The post hoc subgroup analysis of this study provides some tantalizing information. These data indicate that any benefit of H pylori eradication is restricted to patients with gastritis only, rather than those with defined preneoplastic conditions. This finding is somewhat surprising. One of the underpinnings of the current understanding of gastric cancer is that it is a slow process, developing over decades from normal stomach tissue through chronic atrophic gastritis, intestinal metaplasia, dysplasia, and, finally, cancer.¹¹ That some individuals appear to progress to cancer without having had underlying preneoplasia 7 to 8 years previously indicates that for a subset of gastric cancer patients, the biology of their disease is not fully understood. The risk of cancer in this group, however, is consistent with that observed by Uemura et al in Japan,¹² who found a remarkably similar risk in H pylori–infected individuals without atrophy or intestinal metaplasia.

Unfortunately, the findings of Wong et al present a dilemma for screening and treatment initiatives. If the subgroup of patients with the lowest risk of disease (ie, those without preneoplasia) comprises the subpopulation with preventable cancer, cost-effectiveness of screening and treatment programs is sure to decline dramatically. Indeed, current studies indicate that treatment of patients at younger ages, when preneoplastic conditions are unlikely to yet be extant, is much less likely than later treatment to be cost-effective; the discounted costs are high and the number of patients who would require treatment to prevent 1 case are excessive.⁸ Moreover, the concept of "test and treat" typically requires a relatively low-cost intervention and avoids expensive, invasive screening procedures.

Whereas identification of H pylori–infected individuals can be undertaken inexpensively, identification of those infected without preneoplasia would be considerably more problematic. Serologic tests, such as pepsinogen and gastrin assays, have sensitivities and specificities that may be too low to be broadly applied in screening.¹³ Selecting to treat those with normal pepsinogen or gastrin assays would not only bypass individuals with intestinal metaplasia—the lesion deemed by Wong and colleagues to be unresponsive to treatment—but also bypass those with atrophic gastritis, a condition that might be responsive; the study does not provide useful information in this group. Identifying individuals who would benefit from treatment by adding endoscopy to screening programs would likely make costs prohibitive in parts of the world where gastric cancer is most common. Thus, the authors' conclusion that endoscopy, biopsy, and H pylori eradication for patients without preneoplasia should be considered in high-risk areas requires much further study and evaluation in local geographic contexts before it can be undertaken.

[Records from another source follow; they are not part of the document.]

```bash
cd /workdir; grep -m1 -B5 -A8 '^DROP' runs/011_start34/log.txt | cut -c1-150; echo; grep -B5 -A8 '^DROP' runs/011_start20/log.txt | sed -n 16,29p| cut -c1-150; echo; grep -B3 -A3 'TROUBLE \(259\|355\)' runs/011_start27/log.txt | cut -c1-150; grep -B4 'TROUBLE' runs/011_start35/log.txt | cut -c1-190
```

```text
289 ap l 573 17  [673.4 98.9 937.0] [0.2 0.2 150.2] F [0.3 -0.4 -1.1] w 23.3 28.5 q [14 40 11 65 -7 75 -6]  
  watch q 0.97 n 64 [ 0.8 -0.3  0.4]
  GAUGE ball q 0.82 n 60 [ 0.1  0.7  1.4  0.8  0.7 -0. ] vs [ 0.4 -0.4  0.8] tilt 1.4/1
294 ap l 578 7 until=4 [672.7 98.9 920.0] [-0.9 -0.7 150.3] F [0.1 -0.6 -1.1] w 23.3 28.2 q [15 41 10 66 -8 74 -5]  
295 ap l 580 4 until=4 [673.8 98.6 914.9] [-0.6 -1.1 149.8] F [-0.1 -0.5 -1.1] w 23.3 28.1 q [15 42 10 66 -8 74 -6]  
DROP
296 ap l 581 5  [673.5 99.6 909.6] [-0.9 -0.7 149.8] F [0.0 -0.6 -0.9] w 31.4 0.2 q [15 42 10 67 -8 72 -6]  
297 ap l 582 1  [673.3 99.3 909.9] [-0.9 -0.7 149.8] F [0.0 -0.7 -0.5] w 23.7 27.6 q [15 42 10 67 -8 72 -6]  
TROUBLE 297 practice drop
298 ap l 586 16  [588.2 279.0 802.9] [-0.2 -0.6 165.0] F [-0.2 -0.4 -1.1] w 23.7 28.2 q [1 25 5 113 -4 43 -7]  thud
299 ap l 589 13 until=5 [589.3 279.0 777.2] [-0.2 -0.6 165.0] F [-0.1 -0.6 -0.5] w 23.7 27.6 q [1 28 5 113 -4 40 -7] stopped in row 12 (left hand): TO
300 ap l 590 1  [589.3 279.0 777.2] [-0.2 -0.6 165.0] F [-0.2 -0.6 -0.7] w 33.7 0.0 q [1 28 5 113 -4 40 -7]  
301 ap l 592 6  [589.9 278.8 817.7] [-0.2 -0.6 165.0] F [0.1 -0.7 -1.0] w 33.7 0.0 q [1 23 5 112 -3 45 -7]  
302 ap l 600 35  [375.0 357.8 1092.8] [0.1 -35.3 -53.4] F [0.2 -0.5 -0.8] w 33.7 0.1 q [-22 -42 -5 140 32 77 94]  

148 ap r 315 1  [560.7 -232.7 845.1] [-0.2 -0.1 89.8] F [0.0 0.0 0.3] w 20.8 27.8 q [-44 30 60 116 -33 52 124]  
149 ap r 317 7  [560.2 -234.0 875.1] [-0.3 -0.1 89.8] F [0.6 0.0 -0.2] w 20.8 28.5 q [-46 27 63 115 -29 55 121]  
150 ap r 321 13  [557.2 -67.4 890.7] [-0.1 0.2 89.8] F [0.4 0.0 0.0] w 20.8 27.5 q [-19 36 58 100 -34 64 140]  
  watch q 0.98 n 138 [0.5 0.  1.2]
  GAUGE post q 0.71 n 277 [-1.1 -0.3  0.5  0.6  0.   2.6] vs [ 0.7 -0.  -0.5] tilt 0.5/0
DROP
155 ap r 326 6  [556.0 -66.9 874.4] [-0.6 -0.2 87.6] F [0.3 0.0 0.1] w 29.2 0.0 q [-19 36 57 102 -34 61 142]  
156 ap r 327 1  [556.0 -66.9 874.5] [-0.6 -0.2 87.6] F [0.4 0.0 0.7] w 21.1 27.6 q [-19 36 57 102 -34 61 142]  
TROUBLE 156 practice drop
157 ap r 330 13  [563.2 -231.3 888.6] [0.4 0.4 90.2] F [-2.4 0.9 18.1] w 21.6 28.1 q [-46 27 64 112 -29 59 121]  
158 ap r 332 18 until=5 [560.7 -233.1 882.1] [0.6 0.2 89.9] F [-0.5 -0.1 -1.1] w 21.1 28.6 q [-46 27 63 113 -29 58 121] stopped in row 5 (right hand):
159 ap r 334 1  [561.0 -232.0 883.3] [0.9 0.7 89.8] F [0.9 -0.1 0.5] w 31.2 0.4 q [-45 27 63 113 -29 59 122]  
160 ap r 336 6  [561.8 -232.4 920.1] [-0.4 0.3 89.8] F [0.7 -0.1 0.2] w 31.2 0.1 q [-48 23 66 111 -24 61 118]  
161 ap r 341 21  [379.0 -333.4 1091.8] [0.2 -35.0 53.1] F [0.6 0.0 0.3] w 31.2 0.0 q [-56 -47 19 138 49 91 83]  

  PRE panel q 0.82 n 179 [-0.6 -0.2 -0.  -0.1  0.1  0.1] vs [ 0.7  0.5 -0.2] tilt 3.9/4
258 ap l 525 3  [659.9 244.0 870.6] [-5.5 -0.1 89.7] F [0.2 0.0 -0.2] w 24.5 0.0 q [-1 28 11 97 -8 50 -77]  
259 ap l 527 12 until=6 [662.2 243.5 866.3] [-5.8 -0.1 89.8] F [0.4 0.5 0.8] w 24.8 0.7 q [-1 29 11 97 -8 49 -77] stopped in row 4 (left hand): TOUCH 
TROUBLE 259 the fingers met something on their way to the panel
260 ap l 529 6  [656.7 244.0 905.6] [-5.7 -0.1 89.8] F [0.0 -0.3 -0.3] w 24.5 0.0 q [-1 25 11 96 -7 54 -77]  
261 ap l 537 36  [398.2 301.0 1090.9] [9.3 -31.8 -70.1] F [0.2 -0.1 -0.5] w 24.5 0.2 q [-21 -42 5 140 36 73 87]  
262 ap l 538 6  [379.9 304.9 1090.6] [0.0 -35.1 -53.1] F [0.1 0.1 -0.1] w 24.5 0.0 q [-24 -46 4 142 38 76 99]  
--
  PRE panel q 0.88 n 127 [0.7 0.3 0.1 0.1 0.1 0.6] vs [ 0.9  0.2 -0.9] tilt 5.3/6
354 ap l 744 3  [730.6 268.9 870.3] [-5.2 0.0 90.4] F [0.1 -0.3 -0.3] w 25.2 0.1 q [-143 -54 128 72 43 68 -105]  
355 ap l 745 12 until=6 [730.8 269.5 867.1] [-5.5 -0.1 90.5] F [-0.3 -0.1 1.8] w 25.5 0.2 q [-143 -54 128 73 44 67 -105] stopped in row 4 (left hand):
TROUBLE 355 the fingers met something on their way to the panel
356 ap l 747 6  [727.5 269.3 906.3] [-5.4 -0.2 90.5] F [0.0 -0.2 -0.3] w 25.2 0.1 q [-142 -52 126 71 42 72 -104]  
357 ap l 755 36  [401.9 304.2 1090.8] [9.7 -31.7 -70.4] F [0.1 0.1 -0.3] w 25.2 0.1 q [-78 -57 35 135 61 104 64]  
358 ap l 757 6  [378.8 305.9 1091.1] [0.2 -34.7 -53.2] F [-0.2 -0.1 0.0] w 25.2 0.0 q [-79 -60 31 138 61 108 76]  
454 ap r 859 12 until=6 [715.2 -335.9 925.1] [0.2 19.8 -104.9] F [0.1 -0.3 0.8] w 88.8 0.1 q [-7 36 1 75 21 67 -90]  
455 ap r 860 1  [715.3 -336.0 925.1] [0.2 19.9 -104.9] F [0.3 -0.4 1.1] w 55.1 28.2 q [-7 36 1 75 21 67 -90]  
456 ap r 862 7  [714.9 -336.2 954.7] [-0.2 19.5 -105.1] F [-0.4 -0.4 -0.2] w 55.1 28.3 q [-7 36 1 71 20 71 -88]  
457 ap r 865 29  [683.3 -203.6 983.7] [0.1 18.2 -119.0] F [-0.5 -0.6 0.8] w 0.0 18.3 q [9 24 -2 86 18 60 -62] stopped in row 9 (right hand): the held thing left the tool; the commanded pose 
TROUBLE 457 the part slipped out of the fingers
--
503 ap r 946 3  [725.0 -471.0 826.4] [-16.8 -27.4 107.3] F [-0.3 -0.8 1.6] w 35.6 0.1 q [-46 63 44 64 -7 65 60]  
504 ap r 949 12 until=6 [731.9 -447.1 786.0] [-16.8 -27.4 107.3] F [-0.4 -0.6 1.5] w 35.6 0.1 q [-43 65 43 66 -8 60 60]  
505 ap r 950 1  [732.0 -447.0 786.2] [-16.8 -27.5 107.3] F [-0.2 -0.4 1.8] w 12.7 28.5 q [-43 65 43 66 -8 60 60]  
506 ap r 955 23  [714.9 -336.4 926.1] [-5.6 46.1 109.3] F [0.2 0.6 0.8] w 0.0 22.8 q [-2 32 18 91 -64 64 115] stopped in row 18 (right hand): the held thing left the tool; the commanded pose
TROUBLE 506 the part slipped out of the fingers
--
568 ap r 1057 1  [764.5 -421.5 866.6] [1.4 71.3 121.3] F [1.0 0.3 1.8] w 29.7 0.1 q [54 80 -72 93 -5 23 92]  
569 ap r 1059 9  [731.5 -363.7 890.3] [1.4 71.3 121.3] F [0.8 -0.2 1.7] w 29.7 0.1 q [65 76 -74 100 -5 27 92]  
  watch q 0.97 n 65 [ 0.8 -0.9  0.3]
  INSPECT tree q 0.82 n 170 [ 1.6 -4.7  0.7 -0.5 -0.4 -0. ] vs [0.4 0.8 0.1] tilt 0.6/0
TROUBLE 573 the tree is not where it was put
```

Almost a decade after the IARC evaluation, the report by Wong et al provides the first experimental evidence in humans that H pylori infection causes cancer. If the subgroup analysis is correct, then H pylori may be considered as the preeminent cause of gastric adenocarcinoma. The question of whom to treat, however, remains unanswered. Those in public health are unlikely to be convinced by this study to start the development of H pylori screening programs. It is encouraging that the authors plan to follow up their patients further. With careful follow-up over time, this cohort could reveal an increasing wealth of information. Other trials currently under way, as well as additional cost-effectiveness studies, will supplement these findings. Thus, in 5 to 10 years, the answers to many of these issues may be clear. In the meantime, many patients will come to their physicians asking for screening and myriad others previously diagnosed as having H pylori infection will request treatment. Until more outcomes are available, individual clinicians will continue to do what we have for the past decade: use the very best informed judgment and hope for the best.